I have seen some of the proofs of this Quran, and it strikes me that once it is published (in Fall this year) it is likely to be the resource of record for anyone lacking in depth Arabic language skills and knowledge of Islamic thought across history. Superb, and very auspiciously timed.

From their prospectus:

In The Study Quran, renowned Islamic scholar Seyyed Hossein Nasr and a team of editors address the deeper spiritual meaning of the Quran, the grammar of difficult passages, legal and ritual teachings, ethics, theology, sacred history, and the place of various passages of the Quran in Muslim life.

For the first time, both Muslims and scholars will have a clear and reliable resource for looking up the history of interpretation for any passage in the Quran—together with a new, accurate English translation.

From the book itself:

The Quran is the constant companion of Muslims in the journey of life. Its verses are the first sounds recited into the ear of the newborn child. It is recited during the marriage ceremony, and its verses are usually the last words that a Muslim hears upon the approach of death. In traditional Islamic society, the sound of the recitation of the Quran was ubiquitous, and it determined the space in which men and women lived their daily lives; this is still true to a large extent in many places even today. As for the Quran as a book, it is found in nearly every Muslim home and is carried or worn in various forms and sizes by men and women for protection as they go about their daily activities. In many parts of the Islamic world it is held up for one to pass under when beginning a journey, and there are still today traditional Islamic cities whose gates contain the Quran, under which everyone entering or exiting the city passes. The Quran is an ever present source of blessing or grace (barakah) deeply experienced by Muslims as permeating all of life.
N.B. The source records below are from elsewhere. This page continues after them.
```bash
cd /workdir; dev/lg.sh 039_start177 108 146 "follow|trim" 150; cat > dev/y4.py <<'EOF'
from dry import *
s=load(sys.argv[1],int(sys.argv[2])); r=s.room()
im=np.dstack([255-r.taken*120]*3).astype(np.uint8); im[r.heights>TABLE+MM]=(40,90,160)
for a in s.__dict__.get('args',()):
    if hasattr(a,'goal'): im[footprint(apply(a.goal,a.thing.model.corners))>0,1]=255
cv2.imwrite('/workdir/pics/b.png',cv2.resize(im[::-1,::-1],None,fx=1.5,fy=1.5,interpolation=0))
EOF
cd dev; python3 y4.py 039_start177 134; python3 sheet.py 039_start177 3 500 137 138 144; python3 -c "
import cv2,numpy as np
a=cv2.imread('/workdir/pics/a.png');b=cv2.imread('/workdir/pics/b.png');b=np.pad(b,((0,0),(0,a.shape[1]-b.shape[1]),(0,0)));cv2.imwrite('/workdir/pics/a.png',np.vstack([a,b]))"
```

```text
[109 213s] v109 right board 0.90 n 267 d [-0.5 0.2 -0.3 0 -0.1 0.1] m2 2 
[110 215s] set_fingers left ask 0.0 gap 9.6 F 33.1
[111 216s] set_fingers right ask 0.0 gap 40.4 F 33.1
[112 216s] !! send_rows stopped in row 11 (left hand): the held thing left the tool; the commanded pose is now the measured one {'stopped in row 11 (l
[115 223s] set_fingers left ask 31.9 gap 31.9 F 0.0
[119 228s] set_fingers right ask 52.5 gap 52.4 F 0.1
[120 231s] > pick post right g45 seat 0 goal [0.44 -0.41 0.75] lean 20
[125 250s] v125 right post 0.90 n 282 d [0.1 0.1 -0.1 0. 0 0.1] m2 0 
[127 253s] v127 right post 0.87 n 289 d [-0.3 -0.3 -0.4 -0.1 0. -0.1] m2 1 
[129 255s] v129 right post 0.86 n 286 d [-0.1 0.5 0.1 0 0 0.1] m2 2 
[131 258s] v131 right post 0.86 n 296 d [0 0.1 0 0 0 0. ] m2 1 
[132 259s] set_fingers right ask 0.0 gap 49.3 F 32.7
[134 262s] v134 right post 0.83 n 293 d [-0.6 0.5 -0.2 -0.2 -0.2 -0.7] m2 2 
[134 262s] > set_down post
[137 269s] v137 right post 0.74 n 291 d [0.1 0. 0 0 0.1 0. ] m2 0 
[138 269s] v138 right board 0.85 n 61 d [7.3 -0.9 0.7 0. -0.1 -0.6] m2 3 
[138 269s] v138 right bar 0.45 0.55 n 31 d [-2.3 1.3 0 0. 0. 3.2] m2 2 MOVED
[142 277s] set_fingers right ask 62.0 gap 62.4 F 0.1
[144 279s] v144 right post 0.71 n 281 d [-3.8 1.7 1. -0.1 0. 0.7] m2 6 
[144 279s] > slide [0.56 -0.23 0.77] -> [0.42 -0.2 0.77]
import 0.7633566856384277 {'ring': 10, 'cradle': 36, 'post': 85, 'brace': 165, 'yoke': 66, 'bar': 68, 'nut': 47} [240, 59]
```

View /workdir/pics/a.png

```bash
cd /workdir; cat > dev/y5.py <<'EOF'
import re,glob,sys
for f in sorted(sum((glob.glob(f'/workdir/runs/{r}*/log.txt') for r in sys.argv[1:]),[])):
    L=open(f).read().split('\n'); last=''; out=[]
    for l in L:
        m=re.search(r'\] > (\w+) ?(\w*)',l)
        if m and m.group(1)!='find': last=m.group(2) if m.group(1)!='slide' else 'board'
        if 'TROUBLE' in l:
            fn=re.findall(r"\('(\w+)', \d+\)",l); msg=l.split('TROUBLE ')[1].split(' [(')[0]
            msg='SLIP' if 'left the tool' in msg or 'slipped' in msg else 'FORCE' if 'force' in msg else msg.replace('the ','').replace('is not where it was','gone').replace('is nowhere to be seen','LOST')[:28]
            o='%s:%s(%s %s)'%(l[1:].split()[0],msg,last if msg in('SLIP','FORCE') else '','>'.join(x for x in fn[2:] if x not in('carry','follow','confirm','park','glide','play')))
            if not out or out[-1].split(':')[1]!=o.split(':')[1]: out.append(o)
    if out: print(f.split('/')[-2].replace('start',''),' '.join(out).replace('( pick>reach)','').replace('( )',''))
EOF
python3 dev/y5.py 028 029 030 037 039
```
Inasmuch as the Quran is the central, sacred, revealed reality for Muslims, The Study Quran addresses it as such and does not limit it to a work of merely historical, social, or linguistic interest divorced from its sacred and revealed character. To this end, the focus of The Study Quran is on the Quran’s reception and interpretation within the Muslim intellectual and spiritual tradition, although this does not mean that Muslims are the only intended audience, since the work is meant to be of use to various scholars, teachers, students, and general readers. It is with this Book, whose recitation brings Muslims from Sumatra to Senegal to tears, and not simply with a text important for the study of Semitic philology or the social conditions of first/seventh-century Arabia, that this study deals.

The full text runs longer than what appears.